I was born in Epping in May 1937 and my elder sister Sylvia and I were not evacuated. We had an Anderson Shelter, but it was a good sixty yards from the house further down the garden. My father reinforced the corridor in the centre of our bungalow and converted it into a shelter with bunks where the family would sleep every night. I can still remember my uncle Charlie teaching me the words of Jingle Bells one Christmas when he was on leave and staying with us. We were 17 miles north of London and could see the glow of incendiary attacks in the cloud and smoke above the city. We used to sit round the radio to listen to the latest reports of the war, read by legendary characters like Alvar Liddell.
We kept chickens and rabbits to supplement our diet and my mother made a fur coat from the skins.
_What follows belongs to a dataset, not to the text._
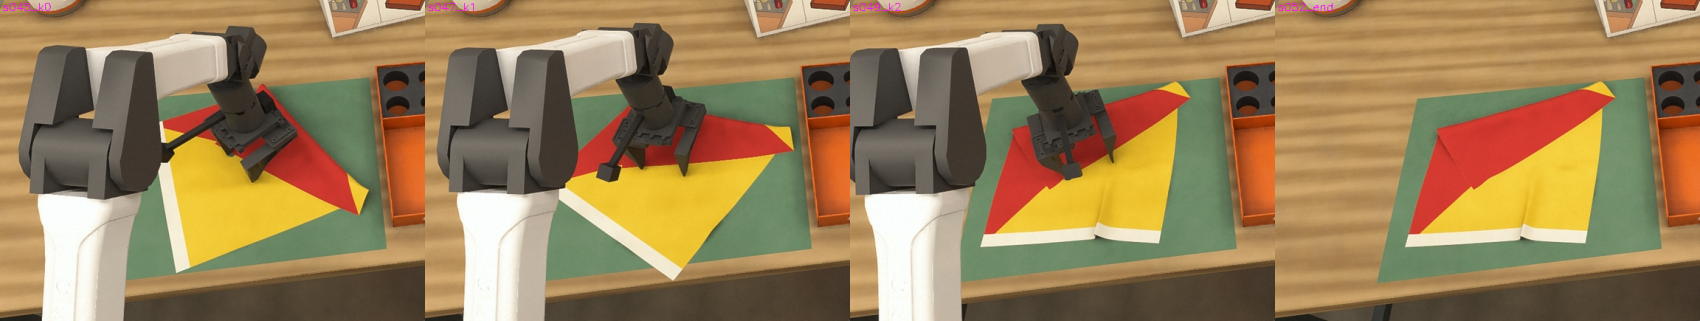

One sunny day I was lying on my stomach looking out of the French windows across the garden towards the hills in the distance when a V1 'doodle-bug' came chugging across the sky. When the engine stopped my mother grabbed my by the ankles and dragged me across the lounge into the shelter and slammed the door. The V1 came down in Beechet Wood, three miles away. When we opened the door we found the windows had been blown out.
We were only a few miles from North Weald aerodrome and all the local children could tell the difference in the sound of aircraft engines between the enemy and our planes. Formations of enemy bombers would fly over on the way to attack industry in the Midlands. We also used to collect the bits of shrapnell that were lying about after the raids. Epping had one V2 which fell on Brook Road just the other side of the railway embankment. It destroyed two houses and killed three people, but it was really a terror weapon. We were indeed fortunate that the embankment diverted most of the blast. I can still recall vivid images of George Lane STation (now Snaresbrook) ablaze after an air-raid as we travelled home on the train from London.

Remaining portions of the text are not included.